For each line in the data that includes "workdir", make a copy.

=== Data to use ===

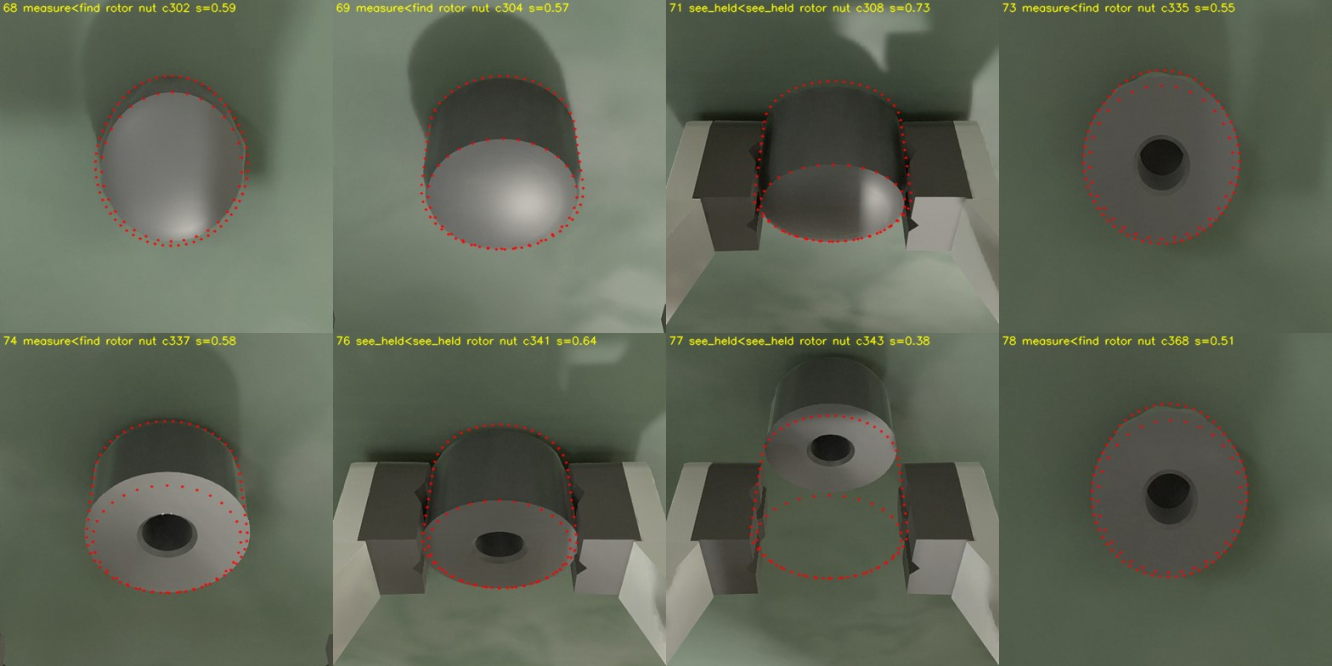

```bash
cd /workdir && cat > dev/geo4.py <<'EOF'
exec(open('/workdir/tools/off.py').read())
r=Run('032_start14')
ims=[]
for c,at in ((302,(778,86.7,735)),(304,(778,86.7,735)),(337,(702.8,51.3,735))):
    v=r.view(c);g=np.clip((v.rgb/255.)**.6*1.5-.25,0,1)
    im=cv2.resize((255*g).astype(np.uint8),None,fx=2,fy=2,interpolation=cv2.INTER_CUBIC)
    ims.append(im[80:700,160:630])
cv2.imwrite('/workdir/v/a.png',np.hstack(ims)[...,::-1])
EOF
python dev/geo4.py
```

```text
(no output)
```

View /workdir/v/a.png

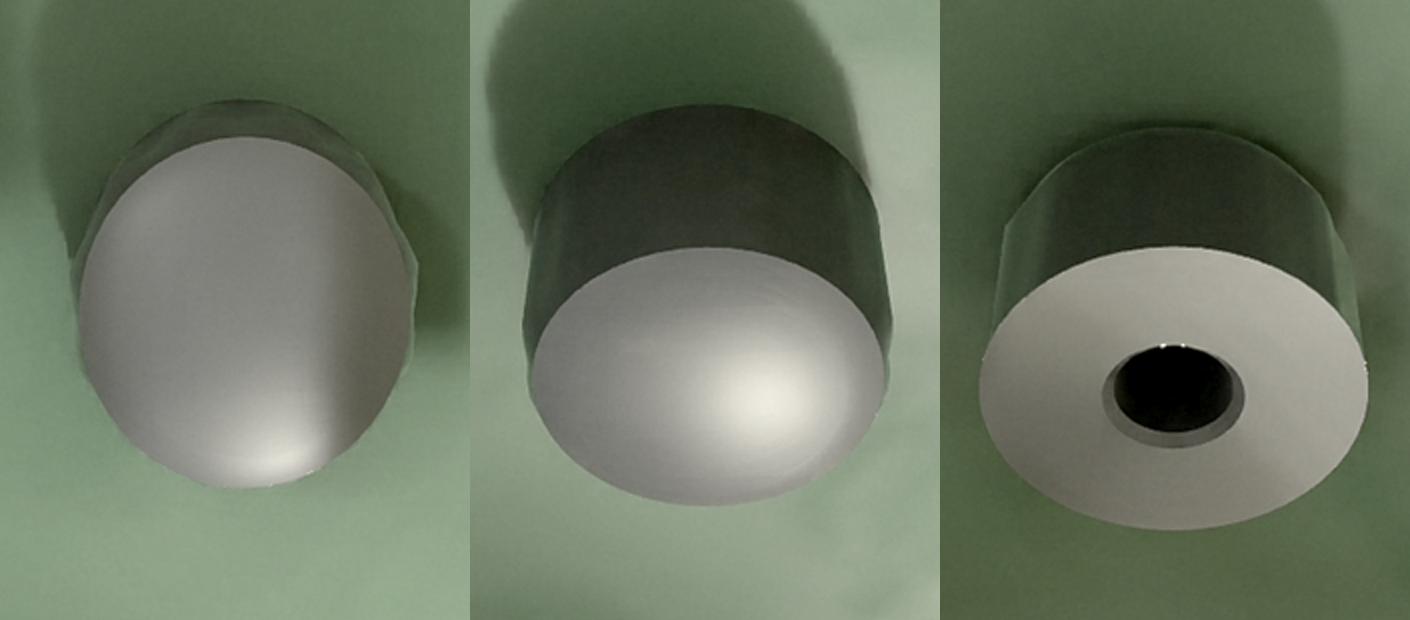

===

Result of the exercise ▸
cd /workdir && cat > dev/geo4.py <<'EOF'
exec(open('/workdir/tools/off.py').read())
cv2.imwrite('/workdir/v/a.png',np.hstack(ims)[...,::-1])
View /workdir/v/a.png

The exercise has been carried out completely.